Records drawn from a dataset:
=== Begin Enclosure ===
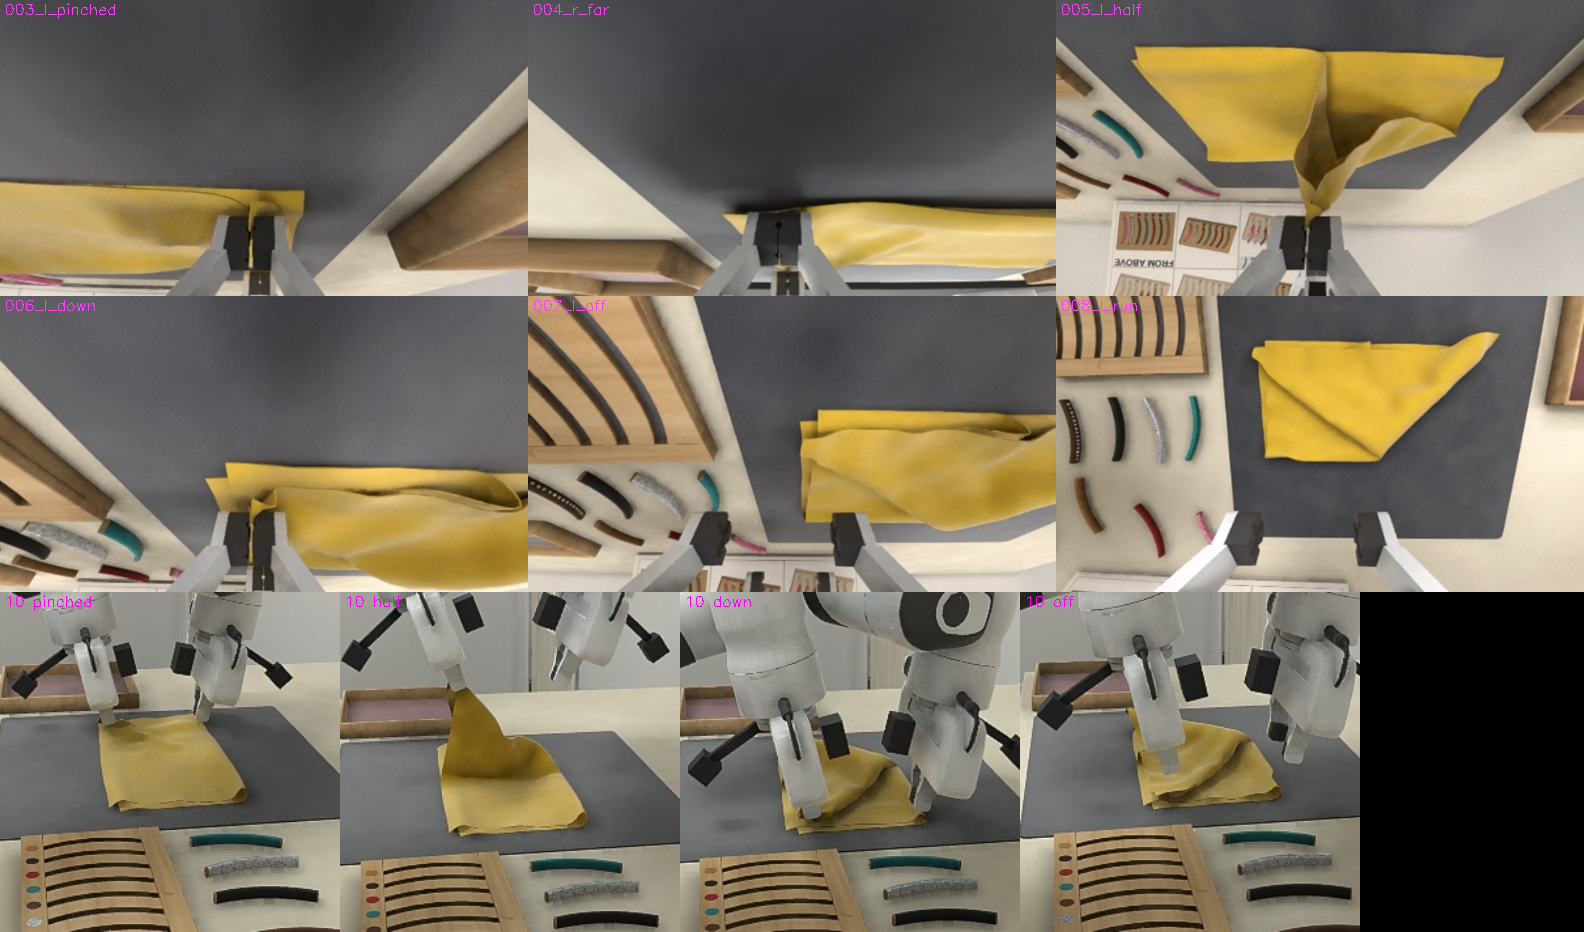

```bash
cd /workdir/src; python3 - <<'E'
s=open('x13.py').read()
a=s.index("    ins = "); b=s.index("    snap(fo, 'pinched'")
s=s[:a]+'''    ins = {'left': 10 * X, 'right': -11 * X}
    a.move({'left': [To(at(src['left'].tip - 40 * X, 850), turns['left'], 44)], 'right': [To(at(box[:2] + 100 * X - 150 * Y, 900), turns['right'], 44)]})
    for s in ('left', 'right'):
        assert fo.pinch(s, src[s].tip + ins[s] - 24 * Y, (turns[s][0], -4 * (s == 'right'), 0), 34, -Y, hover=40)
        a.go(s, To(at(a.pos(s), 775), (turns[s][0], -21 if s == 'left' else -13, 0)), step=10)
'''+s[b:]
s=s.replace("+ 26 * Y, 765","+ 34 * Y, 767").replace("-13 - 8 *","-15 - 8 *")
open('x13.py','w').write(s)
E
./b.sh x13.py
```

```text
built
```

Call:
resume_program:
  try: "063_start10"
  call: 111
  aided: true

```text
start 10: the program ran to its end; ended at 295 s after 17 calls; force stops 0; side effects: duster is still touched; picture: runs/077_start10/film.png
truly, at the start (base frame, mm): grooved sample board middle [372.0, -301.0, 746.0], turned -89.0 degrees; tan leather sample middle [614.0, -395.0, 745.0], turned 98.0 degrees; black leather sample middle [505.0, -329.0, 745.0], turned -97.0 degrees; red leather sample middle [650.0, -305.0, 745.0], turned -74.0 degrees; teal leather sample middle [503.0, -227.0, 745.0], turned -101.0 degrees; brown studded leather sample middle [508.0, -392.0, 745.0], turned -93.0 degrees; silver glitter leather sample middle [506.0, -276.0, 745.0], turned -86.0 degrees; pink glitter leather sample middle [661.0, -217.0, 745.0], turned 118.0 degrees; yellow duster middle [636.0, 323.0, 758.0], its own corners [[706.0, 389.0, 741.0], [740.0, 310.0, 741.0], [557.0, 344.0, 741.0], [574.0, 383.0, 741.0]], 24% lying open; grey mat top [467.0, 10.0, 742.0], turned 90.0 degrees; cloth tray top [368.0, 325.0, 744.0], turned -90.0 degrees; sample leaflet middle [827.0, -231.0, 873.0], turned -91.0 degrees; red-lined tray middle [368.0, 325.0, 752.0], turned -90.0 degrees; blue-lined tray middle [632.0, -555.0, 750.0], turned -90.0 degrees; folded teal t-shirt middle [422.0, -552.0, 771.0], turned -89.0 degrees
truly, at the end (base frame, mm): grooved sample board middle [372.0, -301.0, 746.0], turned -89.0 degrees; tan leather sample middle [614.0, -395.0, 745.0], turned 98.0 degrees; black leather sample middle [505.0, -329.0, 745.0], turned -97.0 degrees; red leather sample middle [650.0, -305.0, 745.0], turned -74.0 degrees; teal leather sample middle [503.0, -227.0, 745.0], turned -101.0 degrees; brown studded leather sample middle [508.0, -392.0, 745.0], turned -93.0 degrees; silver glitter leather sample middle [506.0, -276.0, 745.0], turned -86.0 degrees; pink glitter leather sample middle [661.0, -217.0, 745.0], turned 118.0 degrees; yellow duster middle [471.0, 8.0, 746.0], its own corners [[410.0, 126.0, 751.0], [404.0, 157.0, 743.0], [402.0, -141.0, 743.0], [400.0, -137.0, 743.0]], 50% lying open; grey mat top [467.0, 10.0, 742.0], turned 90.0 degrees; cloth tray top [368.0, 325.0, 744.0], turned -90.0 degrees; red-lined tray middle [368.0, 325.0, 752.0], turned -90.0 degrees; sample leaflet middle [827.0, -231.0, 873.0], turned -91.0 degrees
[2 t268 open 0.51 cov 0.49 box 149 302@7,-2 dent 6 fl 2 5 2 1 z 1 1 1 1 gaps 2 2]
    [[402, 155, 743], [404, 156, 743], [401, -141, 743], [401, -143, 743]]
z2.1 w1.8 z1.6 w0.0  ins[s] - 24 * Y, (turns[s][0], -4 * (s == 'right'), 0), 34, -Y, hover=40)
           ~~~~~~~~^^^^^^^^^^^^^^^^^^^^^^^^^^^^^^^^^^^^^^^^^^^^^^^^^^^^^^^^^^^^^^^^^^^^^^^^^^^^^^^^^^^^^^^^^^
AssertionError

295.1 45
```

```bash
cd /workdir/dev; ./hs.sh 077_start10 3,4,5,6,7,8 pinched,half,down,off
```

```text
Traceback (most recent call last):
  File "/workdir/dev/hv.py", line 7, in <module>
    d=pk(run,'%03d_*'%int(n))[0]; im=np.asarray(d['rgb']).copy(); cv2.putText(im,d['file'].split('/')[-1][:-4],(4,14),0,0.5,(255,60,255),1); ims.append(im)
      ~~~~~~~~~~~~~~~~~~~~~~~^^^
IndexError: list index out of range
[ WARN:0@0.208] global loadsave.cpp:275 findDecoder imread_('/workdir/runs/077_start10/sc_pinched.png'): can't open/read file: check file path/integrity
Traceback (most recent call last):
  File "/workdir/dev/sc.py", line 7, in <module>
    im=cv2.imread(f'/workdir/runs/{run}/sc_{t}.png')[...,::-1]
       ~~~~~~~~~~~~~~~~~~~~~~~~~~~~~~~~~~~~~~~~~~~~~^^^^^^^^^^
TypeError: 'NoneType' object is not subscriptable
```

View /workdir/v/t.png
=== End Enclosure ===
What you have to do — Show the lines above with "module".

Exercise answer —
  File "/workdir/dev/hv.py", line 7, in <module>
  File "/workdir/dev/sc.py", line 7, in <module>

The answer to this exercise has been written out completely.